Der aktuelle Aufruhr hat für mich auch etwas Verlogenes. Niemand sollte überrascht sein, wie viele Frauen* sexualisierte Gewalt erlebt haben oder sich von Männern* bedrängt fühlen. Das hat uns doch schon #aufschrei eindrücklich gezeigt. Und statt der großen Betroffenheit sollte vor allem Aktionismus entstehen, der jene Strukturen zu zerschlagen sucht, die eine Allgegenwart sexualisierter Gewalt erst ermöglichen, also das was im englischsprachigen Raum „Rape Culture“, Vergewaltigungskultur, genannt wird. Und dieser Aktionismus sollte auch in der Film- und Fernsehbranche, in der Produktion wie in der Kritik, stattfinden. Denn mediale Inhalte sind ein Teil dieser „Rape Culture“!

Ich bin so müde davon, es ständig zu wiederholen. Deshalb meine große Bitte: Können wir das endlich als Fakt anerkennen und damit beginnen, Gegenmaßnahmen einzuleiten? Ich habe keine Lust mehr, mir objektifizierte und sexualisierte Frauen*figuren anzusehen, deren Grenzen permanent missachtet und überschritten werden. Es ist doch kein Wunder, dass bei der Flut dieser Bilder im zeitgenössischen Kino sexualisierte Gewalt auch auf gesellschaftlicher Ebene als Teil der Normalität angenommen wird. Es ist kein Wunder, wie schwer das Konzept von „consent“ durchzusetzen ist, wenn vermeintlich moralisch integre Heldenfiguren immer noch großzügig über das „nein“ ihres weiblichen* Gegenübers hinweggehen. Es ist kein Wunder, dass Frauen* aus Angst vor Stigma und fehlender Hilfeleistung nicht von ihren Erfahrungen mit sexualisierter Gewalt berichten, wenn es noch immer zahllose Narrative über Falschaussagen gibt.
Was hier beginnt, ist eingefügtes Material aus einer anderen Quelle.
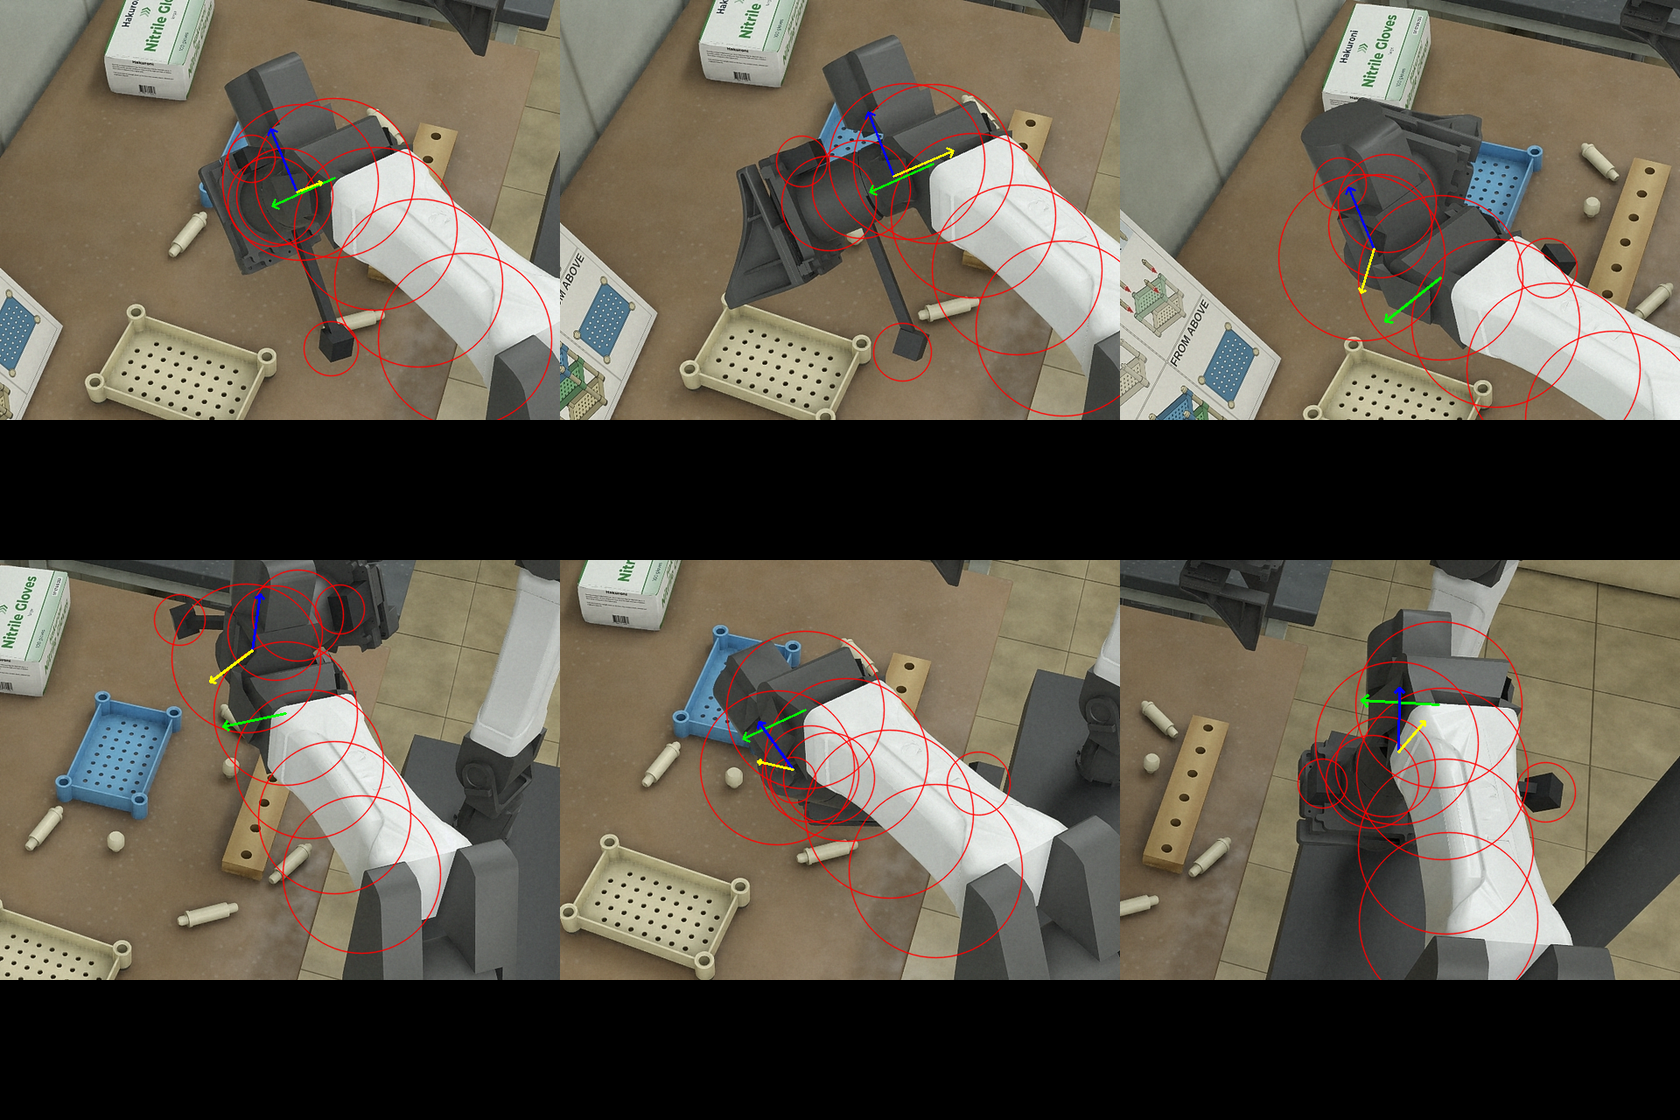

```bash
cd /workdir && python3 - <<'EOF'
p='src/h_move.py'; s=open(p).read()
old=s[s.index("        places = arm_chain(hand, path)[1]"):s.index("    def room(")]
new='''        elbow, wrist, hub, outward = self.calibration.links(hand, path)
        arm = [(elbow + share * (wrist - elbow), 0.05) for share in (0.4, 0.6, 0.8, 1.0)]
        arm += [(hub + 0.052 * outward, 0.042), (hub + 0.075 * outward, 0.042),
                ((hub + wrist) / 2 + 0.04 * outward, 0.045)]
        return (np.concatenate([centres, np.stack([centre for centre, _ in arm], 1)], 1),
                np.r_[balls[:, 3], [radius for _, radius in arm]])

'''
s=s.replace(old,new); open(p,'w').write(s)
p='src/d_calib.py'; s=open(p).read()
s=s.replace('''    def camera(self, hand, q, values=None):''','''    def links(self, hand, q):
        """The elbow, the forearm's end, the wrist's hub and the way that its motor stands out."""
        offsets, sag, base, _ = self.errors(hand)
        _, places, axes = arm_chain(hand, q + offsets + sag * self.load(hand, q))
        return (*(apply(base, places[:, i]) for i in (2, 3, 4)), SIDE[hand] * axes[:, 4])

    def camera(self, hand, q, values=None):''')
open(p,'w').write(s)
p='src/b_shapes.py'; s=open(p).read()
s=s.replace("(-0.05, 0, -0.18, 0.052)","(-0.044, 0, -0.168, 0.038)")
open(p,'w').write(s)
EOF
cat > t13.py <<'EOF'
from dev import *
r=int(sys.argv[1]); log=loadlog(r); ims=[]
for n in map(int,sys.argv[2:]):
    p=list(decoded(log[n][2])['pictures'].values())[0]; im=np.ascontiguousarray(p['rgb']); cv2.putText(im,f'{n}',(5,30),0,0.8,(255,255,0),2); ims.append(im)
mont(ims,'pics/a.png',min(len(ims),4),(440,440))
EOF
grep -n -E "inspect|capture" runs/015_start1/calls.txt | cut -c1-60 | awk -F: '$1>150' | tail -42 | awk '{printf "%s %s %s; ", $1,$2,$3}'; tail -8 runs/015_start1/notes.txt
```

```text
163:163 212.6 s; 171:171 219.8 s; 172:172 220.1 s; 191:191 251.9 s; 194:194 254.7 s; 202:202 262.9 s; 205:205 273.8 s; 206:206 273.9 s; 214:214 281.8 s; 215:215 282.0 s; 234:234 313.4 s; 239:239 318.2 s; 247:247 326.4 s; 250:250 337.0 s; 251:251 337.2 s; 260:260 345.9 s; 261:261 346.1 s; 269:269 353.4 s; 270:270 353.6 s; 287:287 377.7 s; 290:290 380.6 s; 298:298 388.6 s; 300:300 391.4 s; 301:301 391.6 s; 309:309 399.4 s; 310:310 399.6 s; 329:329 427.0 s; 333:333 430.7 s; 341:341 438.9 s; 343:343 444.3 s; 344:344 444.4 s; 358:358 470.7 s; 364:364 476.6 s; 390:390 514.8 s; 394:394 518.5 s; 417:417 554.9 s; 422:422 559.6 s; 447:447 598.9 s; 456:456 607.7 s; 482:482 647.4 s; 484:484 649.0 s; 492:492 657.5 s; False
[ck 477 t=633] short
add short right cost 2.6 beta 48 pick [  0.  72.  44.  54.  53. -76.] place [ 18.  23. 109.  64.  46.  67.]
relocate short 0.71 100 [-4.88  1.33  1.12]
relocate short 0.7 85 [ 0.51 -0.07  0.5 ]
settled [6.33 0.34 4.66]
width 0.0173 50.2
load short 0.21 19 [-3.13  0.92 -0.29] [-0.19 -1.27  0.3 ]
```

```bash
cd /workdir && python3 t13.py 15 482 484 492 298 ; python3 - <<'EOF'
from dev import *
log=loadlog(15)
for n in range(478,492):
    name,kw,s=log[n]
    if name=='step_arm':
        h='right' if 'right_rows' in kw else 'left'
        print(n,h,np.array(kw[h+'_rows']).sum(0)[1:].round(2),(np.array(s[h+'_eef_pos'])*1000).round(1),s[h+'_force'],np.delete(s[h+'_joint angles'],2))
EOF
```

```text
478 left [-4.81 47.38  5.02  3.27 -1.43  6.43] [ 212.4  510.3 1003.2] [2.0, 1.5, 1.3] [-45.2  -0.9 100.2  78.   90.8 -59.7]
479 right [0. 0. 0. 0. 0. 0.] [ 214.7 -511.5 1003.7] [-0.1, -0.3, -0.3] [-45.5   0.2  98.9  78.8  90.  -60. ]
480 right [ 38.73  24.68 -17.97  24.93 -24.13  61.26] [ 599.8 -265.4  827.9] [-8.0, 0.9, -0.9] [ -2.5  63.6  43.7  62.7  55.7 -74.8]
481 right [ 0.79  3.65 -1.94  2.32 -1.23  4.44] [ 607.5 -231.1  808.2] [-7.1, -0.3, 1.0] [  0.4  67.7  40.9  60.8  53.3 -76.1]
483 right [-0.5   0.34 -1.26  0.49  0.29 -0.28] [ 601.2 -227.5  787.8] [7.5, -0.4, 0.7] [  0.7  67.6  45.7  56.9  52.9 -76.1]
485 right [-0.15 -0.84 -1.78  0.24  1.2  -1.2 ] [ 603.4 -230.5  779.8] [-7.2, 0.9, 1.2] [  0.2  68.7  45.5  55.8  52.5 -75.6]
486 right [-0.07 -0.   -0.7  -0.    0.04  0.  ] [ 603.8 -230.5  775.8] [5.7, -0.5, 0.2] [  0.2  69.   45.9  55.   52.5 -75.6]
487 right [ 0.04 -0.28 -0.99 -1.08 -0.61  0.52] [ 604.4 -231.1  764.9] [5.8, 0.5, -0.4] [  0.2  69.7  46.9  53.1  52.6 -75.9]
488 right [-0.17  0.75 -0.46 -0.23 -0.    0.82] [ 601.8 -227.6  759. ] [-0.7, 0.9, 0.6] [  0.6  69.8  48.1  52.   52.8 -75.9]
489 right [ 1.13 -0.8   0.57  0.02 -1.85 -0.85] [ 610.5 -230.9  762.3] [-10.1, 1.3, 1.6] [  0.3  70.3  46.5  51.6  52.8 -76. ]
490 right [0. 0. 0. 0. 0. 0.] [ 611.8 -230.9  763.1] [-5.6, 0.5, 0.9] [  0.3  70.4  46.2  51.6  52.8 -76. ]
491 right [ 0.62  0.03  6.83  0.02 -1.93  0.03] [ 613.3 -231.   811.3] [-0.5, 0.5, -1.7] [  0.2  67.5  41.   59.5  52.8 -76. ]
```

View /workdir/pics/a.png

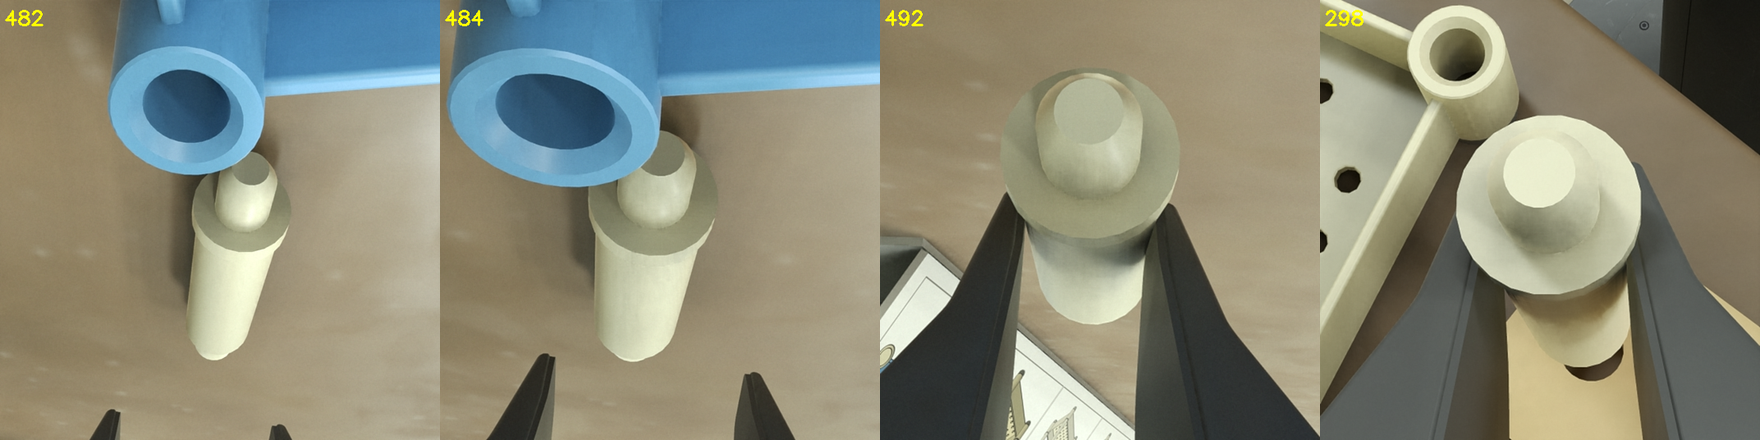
Und es ist sowieso überhaupt kein Wunder, dass es allgemein an Respekt für Frauen*, ihre Lebenswelt und geschlechtsspezifischen Herausforderungen in einer patriarchalen Gesellschaft fehlt, wenn weibliche* Figuren in unseren täglichen (!) Narrativen noch mehrheitlich als sexy Dekorationsobjekt nicht aber als menschliche und respekteinflößende Charaktere dienen.

Wie viele Harvey Weinsteins braucht es noch, damit wir endlich anfangen darüber zu reden???!!!!